At same temperature points, feet need similar protection. Calientoes, spandex cones, cover toes of cleats, thus a wind pierce preventative you can leave in place all winter, or you could slip into complete shoe covers each time you suit up. Below 30°F, neoprene booties insulate beyond. Likewise, socks go from flimsy polyester to heavy wool, some times both, wool over liners, whatever cleats will allow. Mountain bikers opt for heavy boots and ski paraphernalia. Since safety becomes priority over speed, they sacrifice streamlined for practicality. Only the best prepared or totally foolhardy venture out below 0°F, when breath turns instantly to ice, cable shifts balk, and chain grease freezes.
Depending upon gages, sensors and yardsticks at your disposal, you can collect all sorts of data, but is raw information always relevant? One cyclometer says both speed and temperature, but not whether frostbite will claim body parts or wind chill is too biting to bear. Know-how and logic preempt forecasts and reports. Microscopes reveal bacteria but don't segregate beneficial from harmful. Gyms are heated but harbor germs. Experts rather sell opinions or shut up. Wintery outdoors has wholesome fresh air to spare, better than rest of year. Scientists deny facts based upon whoever pays best. Denialists exist in cycling, who trade hyperbole and hysteria for sensible arguments from 7 decades of experience and research. Every activity possesses downsides and upsides, minuses and pluses, pain and pleasure, yang and yin. One has to question why anyone would expend a quarter century building a case for bicycling culture when most would rather risk their lives on tenuous technologies. Upon onset of winter every year you see scads of ads and articles explaining why motoring is as dangerous as mixing antimatter particles. Have biked through snow to bail out stranded drivers.
Michael Carabetta, Words to Ride By: Thoughts on Bicycling (Chronicle Books, 2017, 112 pp). Critics deride Carabetta’s compulsion to cite only the famous in this slim compilation of images and quotes. Out on a spin inspired by Arthur Conan Doyle? Maintaining balance as cautioned by Einstein? Blues beset best of bicyclists despite whatever incompatibility James Starrs expressed, especially in dead of winter with seasonal depression. Labann published 500,000 quotable words on bicycling, entirely original and open source, which with zero risk of plagiarism Carabetta never once cited.

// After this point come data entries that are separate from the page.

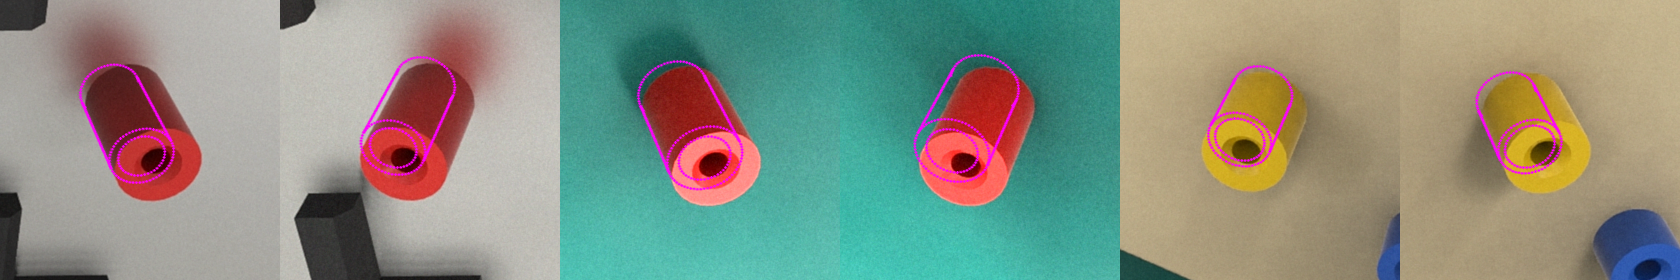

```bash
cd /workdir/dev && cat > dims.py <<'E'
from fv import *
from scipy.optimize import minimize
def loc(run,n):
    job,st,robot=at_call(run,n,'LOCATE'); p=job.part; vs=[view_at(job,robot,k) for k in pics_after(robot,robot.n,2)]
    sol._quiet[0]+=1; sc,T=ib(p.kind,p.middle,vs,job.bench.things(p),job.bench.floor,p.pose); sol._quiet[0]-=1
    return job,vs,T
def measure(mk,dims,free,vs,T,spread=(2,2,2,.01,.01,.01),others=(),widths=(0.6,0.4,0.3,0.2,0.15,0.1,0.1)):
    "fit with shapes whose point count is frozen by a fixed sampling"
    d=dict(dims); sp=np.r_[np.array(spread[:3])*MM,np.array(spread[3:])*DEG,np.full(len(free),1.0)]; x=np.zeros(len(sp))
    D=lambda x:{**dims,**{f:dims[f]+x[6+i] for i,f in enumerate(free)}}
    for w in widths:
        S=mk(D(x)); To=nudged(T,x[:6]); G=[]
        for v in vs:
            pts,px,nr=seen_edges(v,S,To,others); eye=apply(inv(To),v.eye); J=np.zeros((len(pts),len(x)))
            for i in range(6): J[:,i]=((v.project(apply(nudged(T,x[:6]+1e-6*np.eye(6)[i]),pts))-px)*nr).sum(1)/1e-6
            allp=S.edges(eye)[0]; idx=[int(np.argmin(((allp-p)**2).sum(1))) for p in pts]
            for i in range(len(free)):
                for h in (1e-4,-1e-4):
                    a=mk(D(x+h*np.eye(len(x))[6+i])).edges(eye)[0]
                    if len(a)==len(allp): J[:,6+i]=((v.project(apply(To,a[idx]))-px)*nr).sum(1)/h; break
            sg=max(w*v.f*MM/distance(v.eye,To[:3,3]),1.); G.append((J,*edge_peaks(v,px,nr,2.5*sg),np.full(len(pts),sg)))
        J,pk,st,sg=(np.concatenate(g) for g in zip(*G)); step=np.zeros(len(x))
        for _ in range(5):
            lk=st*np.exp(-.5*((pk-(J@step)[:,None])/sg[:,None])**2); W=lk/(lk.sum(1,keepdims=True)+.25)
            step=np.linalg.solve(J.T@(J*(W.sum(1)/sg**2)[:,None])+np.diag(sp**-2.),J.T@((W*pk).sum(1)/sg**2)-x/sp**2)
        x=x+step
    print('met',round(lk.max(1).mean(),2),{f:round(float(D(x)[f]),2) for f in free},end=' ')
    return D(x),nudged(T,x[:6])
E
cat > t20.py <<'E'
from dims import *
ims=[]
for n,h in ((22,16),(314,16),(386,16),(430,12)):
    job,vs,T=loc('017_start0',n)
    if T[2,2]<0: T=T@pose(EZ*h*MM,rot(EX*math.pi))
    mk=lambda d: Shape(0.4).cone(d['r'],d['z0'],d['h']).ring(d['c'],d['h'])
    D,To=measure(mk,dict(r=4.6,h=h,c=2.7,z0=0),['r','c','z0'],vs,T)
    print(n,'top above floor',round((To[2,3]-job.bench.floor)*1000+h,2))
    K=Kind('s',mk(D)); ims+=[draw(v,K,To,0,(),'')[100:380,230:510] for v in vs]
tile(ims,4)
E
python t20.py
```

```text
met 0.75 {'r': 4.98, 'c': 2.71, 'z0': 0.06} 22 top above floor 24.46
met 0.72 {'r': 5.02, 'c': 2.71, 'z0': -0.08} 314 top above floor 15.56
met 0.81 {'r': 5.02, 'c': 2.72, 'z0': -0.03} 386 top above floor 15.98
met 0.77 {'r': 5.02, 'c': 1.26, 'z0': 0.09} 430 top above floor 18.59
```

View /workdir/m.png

Isaac Potter, The Gospel of Good Roads: A Letter to the American Farmer (League of American Wheelmen, 1891), cajoles with common sense, dazzles with statistics, pressures agribusiness to invest, promotes sympathetic political candidates, and reaps benefits for bicyclists by piggybacking scot free on costs to commerce. And what an impact it had! From it flowed pavement from local roads to national highways. Potter was merely a paid spokesperson for the well healed, Hannity of his day. Anthropologist Margaret Mead may have circuitously said, “Never doubt that a small group of thoughtful, committed citizens can change the world; indeed, it's the only thing that ever has,” but should doubt she meant allowing the already affluent to steal from public for personal gain under a guise of common good.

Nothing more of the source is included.